Matanya melotot semakin parah.
"Tidak mungkin!"
.
.
.
Naruto dengan napas memburu melangkah cepat mendekati tempat duduk Sasuke. Lantas dengan wajah kesal dia mendengus, kemudian menatap pemuda itu tajam.
"Naruto? Sedang apa kau disini?"
Naruto mengulum senyum menawan pada gadis yang duduk di samping Sasuke, menghiraukan nada suara sang gadis yang seperti tak menyukai kedatangannya. "Tidak ada Ino-chan. Aku hanya punya sedikit urusan dengan laki-laki ini" jawabnya.
"Urusan? Kau kenal Uchiha-kun?" tanya Ino kemudian, matanya menatap bergantian Naruto dan Sasuke.
Naruto gelagapan. Dia mengggaruk belakang kepalanya yang tidak gatal. "Umm, itu…"
"Ada urusan apa kau denganku?"
Naruto menoleh keasal suara. Seketika matanya menyipit, menatap tak suka. "Kau!" tunjuknya kearah Sasuke. "Ikut aku!" perintahnya kemudian seraya menuntun pemuda itu untuk mengikutinya.
Sasuke hanya mengangkat bahu tak acuh. Berdiri dari duduknya dan mulai mengikuti si blonde. Tapi siapa sangka, dalam batinnya dia menyeringai lebar akan hal ini. Ah, ternyata tak butuh usaha lebih untuk mendekati Naruto.
Tak lama, mereka sampai di taman sepi yang tak jauh dari kantin. Naruto yang masih dilanda kesal langsung berbalik dan memberikan deathglear percuma pada Sasuke. Dia melipat tangannya di depan dada, memberikan gesture angkuh.
"Kau sebaiknya jauh-jauh dari Ino-chan. Dia adalah wanita incaranku!" tanpa basa-basi gadis itu langsung memulai percakapan. "Tapi akan jauh lebih baik jika kau menjauhi semua wanita di Kampus ini. Melihat mereka dekat denganmu membuat mataku iritasi" umbarnya jujur, nada suaranya terdengar mengintimidasi.
Sasuke diam. Dia hanya mendengar seraya memperhatikan si blonde di depannya kini. Hm, suaranya terlalu cempreng untuk ukuran seorang laki-laki. Itu pikirannya dalam hati.
Pikiran Sasuke benar-benar melenceng jauh dari percakapan.
"Hei, kau dengar tidak?!" Naruto geram sendiri. Laki-laki dihadapannya terlihat sangat menyebalkan dengan tampang datar itu. Membuat kuku jarinya memanas. "Sebaiknya kau lakukan apa yang aku katakan. Jauhi Ino Yamanaka!" tandasnya mutlak, sebelum kemudian dia memutar balik tubuhnya, berniat melangkah pergi dari sana.
Namun segera terhenti saat Sasuke dengan gerakan cepat menahan pergelangan tangannya.
"Aku tidak terbiasa melakukan sesuatu yang tidak menguntungkan diriku sendiri" akhirnya Sasuke buka suara, matanya terlihat menyorot tatapan serius. "Jika aku melakukan apa yang kau inginkan. Apa yang akan aku dapatkan?" tanyanya kemudian, masih mempertahankan tampang datarnya.
Naruto berbalik. Dia menepis kasar genggaman Sasuke. "Apa maumu?" matanya menyipit, menatap Sasuke tajam.
Sasuke menyeringai kecil. Tak lama, dia mulai terkekeh pelan tanpa sebab. "Menurutmu kau bisa memberikan apa yang aku inginkan?" ada nada jenaka yang terselip dalam kalimat itu, dan entah kenapa bulu kuduk Naruto meremang karenanya.

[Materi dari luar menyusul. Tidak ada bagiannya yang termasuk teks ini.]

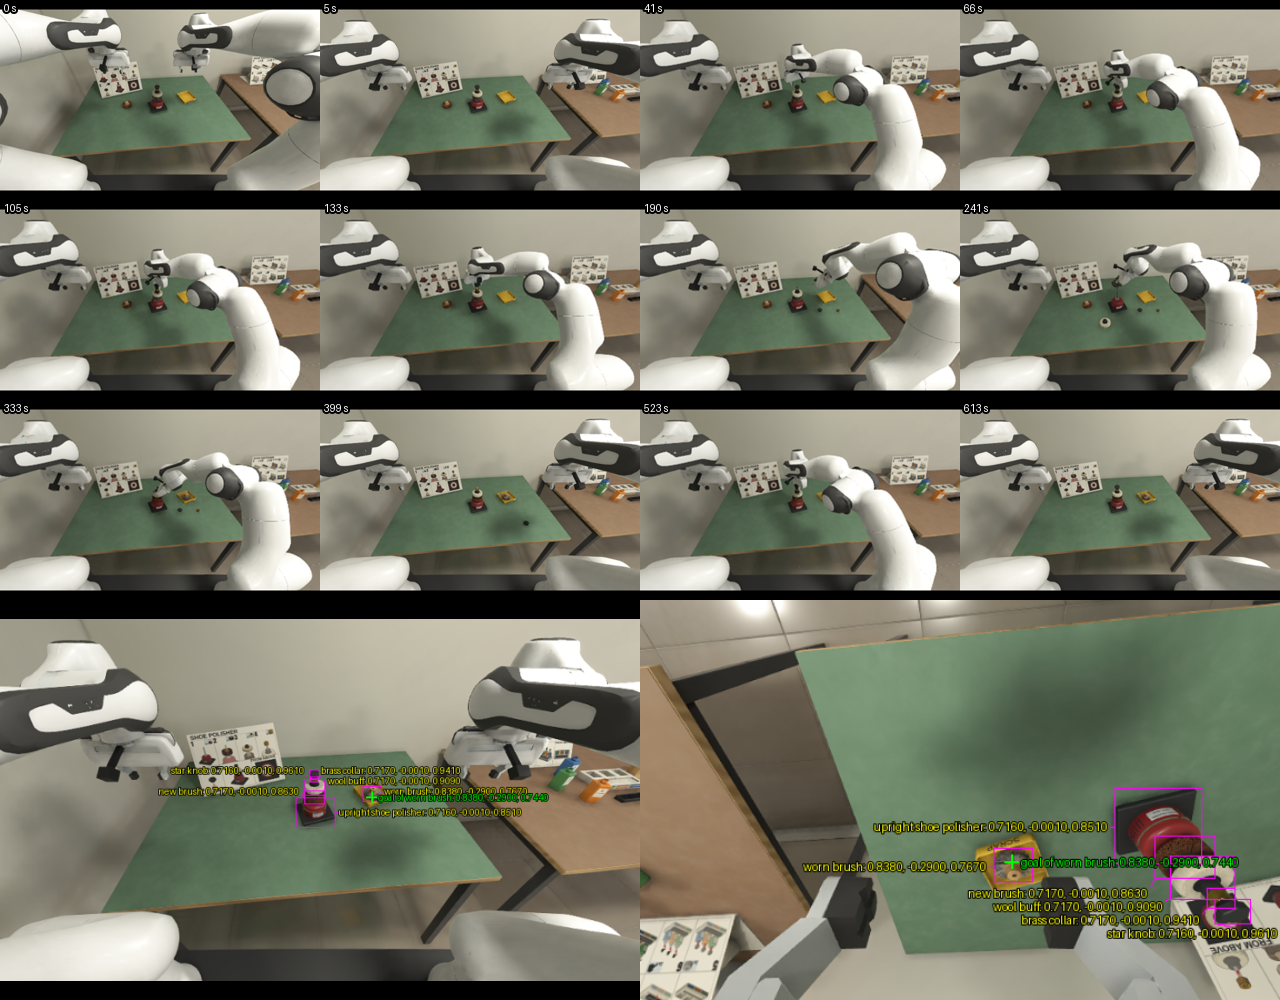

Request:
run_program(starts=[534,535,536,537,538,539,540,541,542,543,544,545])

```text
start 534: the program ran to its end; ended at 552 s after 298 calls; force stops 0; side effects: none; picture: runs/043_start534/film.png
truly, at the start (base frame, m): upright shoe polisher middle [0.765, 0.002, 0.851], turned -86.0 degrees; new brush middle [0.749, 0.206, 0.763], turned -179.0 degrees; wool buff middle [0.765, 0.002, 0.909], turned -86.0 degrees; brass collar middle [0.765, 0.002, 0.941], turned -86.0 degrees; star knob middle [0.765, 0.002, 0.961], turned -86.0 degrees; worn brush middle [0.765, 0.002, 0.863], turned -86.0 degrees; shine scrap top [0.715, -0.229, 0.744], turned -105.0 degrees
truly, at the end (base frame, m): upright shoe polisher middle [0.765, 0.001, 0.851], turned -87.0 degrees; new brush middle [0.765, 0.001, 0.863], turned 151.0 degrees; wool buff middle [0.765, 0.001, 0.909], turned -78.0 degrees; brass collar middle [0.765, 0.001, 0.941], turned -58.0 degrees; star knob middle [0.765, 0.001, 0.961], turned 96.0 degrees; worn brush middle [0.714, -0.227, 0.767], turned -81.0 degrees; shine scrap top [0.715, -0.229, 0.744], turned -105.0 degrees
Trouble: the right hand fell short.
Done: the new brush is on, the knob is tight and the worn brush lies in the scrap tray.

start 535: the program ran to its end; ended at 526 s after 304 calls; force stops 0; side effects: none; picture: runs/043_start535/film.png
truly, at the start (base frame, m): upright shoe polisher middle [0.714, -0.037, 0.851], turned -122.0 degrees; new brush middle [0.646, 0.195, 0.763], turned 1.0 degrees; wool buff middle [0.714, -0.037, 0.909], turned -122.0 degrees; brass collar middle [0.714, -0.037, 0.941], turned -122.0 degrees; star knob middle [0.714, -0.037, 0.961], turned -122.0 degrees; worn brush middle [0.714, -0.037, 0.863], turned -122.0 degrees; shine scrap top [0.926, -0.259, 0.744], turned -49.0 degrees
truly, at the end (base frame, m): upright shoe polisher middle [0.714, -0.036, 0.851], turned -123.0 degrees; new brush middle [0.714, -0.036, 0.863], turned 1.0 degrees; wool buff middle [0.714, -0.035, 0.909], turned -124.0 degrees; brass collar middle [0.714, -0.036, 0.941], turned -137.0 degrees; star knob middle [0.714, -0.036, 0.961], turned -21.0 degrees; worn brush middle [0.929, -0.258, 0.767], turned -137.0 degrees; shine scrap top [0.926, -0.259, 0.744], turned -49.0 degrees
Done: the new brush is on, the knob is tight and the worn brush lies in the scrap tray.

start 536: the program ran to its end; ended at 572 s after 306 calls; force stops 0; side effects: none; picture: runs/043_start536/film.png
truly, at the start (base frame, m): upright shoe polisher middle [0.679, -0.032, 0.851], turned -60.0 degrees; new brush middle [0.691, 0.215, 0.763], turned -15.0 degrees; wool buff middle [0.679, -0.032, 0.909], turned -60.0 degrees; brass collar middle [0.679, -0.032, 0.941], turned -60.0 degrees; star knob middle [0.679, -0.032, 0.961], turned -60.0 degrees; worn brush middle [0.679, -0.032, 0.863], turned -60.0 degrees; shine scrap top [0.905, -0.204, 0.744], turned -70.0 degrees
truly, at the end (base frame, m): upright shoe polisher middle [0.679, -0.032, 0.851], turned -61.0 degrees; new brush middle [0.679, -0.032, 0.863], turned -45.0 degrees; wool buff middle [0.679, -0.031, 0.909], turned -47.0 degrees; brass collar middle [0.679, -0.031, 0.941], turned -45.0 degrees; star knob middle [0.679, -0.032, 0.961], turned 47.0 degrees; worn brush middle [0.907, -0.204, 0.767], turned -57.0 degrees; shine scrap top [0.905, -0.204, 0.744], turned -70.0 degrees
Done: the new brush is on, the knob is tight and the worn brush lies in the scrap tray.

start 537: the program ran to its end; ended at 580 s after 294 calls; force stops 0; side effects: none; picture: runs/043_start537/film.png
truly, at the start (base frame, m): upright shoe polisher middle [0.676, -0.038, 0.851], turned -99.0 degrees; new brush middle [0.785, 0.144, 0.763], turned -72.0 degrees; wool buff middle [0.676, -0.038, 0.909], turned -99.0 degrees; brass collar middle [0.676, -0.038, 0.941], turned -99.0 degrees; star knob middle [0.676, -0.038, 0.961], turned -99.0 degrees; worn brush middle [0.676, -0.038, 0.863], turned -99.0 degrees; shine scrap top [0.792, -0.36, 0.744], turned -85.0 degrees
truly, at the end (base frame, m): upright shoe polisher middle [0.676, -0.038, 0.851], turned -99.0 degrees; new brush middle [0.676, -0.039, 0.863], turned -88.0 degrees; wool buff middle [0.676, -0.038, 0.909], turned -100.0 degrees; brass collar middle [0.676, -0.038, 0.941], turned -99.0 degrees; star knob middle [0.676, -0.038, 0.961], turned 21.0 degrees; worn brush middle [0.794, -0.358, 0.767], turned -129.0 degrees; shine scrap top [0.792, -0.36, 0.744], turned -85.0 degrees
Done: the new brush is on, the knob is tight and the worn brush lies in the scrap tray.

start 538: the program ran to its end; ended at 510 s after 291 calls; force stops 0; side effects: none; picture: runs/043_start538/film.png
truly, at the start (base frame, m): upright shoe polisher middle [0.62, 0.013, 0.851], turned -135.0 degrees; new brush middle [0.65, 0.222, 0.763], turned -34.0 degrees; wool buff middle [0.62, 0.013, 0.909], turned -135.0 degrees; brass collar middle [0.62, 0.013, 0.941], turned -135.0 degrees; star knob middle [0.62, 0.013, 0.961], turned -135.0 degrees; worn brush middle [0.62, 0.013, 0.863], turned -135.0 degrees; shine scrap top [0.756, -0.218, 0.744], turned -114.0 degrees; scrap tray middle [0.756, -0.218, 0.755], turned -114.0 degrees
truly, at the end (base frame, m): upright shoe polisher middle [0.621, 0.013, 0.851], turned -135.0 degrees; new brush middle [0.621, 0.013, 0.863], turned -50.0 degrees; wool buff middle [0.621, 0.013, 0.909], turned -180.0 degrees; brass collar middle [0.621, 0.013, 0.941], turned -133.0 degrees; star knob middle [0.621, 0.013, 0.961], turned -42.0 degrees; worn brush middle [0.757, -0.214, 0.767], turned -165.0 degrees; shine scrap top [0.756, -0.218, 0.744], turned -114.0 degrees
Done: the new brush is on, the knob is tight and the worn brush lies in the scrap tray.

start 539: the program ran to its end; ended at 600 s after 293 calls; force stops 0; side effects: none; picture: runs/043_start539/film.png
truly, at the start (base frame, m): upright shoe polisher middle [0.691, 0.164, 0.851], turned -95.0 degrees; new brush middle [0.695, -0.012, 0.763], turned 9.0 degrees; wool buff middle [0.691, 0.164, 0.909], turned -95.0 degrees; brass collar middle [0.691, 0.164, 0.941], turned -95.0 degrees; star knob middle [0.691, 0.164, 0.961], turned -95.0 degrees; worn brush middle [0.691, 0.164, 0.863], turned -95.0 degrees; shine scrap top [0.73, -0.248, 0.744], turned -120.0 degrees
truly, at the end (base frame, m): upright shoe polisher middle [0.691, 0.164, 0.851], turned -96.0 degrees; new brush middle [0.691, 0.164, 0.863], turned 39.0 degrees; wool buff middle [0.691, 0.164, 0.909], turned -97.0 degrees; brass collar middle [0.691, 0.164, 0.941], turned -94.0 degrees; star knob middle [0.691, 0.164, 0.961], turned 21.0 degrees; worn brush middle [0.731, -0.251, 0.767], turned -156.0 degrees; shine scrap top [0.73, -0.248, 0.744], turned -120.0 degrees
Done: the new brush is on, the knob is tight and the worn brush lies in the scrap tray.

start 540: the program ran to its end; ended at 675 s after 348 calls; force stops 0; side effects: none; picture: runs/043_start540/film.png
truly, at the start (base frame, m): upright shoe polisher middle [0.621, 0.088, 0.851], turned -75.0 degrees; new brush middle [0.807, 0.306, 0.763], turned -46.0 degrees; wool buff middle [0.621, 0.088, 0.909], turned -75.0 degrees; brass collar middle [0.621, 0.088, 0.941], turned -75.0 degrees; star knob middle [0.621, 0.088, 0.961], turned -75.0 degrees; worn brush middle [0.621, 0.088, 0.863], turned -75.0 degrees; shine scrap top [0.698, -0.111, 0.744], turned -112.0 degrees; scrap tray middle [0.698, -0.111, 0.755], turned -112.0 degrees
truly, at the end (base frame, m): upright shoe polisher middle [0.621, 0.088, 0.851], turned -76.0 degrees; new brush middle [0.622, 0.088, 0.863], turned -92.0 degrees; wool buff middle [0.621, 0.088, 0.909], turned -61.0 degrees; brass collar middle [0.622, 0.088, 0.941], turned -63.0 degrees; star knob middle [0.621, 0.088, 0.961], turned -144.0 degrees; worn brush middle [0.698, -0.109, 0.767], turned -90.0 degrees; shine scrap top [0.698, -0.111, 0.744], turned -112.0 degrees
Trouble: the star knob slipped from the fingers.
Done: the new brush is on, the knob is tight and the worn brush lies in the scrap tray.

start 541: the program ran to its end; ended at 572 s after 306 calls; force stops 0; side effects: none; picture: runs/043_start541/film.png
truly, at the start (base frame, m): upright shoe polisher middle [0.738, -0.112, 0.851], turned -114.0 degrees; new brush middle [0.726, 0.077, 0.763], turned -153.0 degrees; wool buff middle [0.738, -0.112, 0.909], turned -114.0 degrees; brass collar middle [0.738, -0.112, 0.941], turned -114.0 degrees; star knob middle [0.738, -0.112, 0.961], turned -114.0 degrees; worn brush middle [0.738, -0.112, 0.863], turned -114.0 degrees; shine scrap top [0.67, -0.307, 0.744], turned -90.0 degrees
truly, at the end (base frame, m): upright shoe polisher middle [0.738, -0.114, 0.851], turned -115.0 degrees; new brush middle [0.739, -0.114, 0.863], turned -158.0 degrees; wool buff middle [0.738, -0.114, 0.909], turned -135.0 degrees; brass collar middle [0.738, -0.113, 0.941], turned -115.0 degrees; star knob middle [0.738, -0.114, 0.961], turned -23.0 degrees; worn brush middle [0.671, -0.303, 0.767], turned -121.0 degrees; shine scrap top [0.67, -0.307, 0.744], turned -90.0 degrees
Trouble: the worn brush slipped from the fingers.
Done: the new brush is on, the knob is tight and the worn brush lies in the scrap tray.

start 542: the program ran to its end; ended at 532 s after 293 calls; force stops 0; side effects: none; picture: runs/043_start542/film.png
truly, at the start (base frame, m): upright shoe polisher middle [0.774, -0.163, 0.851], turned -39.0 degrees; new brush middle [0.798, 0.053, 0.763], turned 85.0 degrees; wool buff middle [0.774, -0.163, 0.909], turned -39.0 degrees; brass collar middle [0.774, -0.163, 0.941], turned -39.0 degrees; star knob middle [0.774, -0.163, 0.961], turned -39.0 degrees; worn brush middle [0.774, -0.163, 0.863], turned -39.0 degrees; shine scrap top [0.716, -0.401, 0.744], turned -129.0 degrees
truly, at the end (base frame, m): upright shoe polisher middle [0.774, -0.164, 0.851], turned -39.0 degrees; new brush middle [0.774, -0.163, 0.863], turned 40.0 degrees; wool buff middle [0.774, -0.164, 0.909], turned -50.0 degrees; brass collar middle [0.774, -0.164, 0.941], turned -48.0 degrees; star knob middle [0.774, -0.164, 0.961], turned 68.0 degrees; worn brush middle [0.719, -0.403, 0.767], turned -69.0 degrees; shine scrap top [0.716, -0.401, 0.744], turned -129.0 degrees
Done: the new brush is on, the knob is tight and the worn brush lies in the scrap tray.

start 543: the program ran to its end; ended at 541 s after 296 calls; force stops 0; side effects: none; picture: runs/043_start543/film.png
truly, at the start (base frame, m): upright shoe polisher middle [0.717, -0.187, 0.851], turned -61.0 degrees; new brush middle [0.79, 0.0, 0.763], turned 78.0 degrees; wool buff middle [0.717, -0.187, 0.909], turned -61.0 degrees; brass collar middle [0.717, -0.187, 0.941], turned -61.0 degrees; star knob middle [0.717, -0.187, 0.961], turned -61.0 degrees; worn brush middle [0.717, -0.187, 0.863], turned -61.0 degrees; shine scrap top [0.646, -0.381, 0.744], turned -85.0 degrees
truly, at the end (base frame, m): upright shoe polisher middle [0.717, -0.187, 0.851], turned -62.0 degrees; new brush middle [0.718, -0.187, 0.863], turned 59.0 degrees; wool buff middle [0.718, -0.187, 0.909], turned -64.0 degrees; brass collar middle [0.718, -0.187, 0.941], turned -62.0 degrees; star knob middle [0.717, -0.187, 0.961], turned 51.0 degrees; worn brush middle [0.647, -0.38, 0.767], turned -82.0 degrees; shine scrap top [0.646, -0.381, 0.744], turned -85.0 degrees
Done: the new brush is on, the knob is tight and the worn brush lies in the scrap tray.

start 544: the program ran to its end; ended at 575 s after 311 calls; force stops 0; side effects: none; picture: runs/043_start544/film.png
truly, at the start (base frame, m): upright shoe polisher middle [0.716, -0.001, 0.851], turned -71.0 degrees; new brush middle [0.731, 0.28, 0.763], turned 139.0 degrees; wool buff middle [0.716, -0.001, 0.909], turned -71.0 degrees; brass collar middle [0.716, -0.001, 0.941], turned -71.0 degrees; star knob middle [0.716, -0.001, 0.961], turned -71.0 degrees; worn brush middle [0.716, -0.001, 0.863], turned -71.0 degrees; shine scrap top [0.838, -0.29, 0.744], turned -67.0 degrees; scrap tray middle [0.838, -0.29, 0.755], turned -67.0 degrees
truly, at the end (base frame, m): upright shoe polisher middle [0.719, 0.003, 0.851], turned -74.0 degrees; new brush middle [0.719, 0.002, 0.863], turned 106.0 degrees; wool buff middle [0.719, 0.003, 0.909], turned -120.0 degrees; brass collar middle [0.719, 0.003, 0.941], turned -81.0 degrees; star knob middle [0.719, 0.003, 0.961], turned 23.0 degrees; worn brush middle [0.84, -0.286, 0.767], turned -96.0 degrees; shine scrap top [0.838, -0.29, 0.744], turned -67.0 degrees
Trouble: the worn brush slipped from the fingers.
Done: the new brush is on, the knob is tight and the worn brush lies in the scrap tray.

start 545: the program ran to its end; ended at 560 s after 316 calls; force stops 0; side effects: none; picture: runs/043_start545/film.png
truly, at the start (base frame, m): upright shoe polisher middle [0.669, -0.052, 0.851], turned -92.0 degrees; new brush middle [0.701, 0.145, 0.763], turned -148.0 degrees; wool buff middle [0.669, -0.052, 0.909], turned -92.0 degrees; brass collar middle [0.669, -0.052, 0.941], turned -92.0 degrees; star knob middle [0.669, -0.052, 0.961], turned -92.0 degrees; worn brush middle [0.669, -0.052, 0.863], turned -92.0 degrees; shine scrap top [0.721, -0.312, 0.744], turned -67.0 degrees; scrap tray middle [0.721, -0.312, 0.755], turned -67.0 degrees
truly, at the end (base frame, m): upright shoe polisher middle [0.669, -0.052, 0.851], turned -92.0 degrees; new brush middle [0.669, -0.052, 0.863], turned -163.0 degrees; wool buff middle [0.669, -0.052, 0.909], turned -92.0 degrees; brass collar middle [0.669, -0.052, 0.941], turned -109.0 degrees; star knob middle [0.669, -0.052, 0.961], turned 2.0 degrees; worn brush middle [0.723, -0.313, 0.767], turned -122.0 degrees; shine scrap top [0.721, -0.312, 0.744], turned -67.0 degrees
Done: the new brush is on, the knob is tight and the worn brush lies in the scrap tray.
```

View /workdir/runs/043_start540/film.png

Dan dengan perlahan, Sasuke mendekat. Dia menghimpit Naruto diantara pohon dan dirinya. Tangannya terletak dikedua sisi kepala Naruto, memenjarakan gadis itu dalam kurungannya.
Sasuke mencondongkan kepala kedepan, membuat kedua wajah yang memiliki warna kulit berbeda itu berdekatan. Dekat, bahkan sangat dekat, sampai-sampai Naruto bisa merasakan napas hangat Sasuke menerpa kulit wajahnya yang saat ini memucat.
"A-apa yang kau lakukan? Menjauh dariku!" Naruto panik. Dia mencoba mendorong Sasuke dari hadapannya. Tapi sia-sia, tenaga pemuda itu lebih besar darinya.
Sasuke menangkap tangan Naruto. Menggenggam pergelangan tangan itu kuat, lalu meletakkannya di atas kepala sang gadis. "Bukankah aku bisa mendapatkan apa yang aku inginkan jika aku setuju untuk menjauhi gadis incaranmu itu?" tanya Sasuke kemudian, matanya menatap tajam manik safir Naruto.
"Aku tidak pernah menyetujuinya, Keparat!" Naruto meraung marah. Tubuhnya memberontak keras dengan kakinya yang menendang kesegala arah. "Menjauh dariku atau aku akan membunuhmu!" ancamnya penuh emosi.
"Tenanglah… Umm, siapa namamu? Ah ya, bagaimana bisa aku melupakannya? Naruto, bukan?" Sasuke mengulum seringaian tipis, sebelah tangannya bergerak mengelus pipi Naruto yang bergaris. "Kau mempunyai kulit wajah yang lembut, aku terkesan"
Napas Naruto memburu. Dia menatap tajam Sasuke tepat di mata. "Singkirkan tanganmu, Sialan!" ujarnya berdesis. Dia tidak pernah suka kulit wajahnya di sentuh seperti ini, terlebih oleh laki-laki brengsek di hadapannya.
Sasuke mengabaikan itu. Jemarinya bahkan semakin lancang mengelus bibir bawah Naruto. "Bibirmu merah. Kau tahu? Bagian ini adalah salah satu favorite-ku" nada suara itu dalam. Mata setajam elangnya menatap bibir Naruto penuh nafsu.
"Singkirkan. Tanganmu!"
Tangan Sasuke bergerak ke pundak. Mencengkram bahu kecil itu pelan, sebelum kembali turun dan berhenti tepat di dada. Dia meraba dada yang di sangkanya itu datar, kemudian meremasnya pelan. Namun entah kenapa mendadak jari jemarinya kaku, dan gerakannya berhenti seketika.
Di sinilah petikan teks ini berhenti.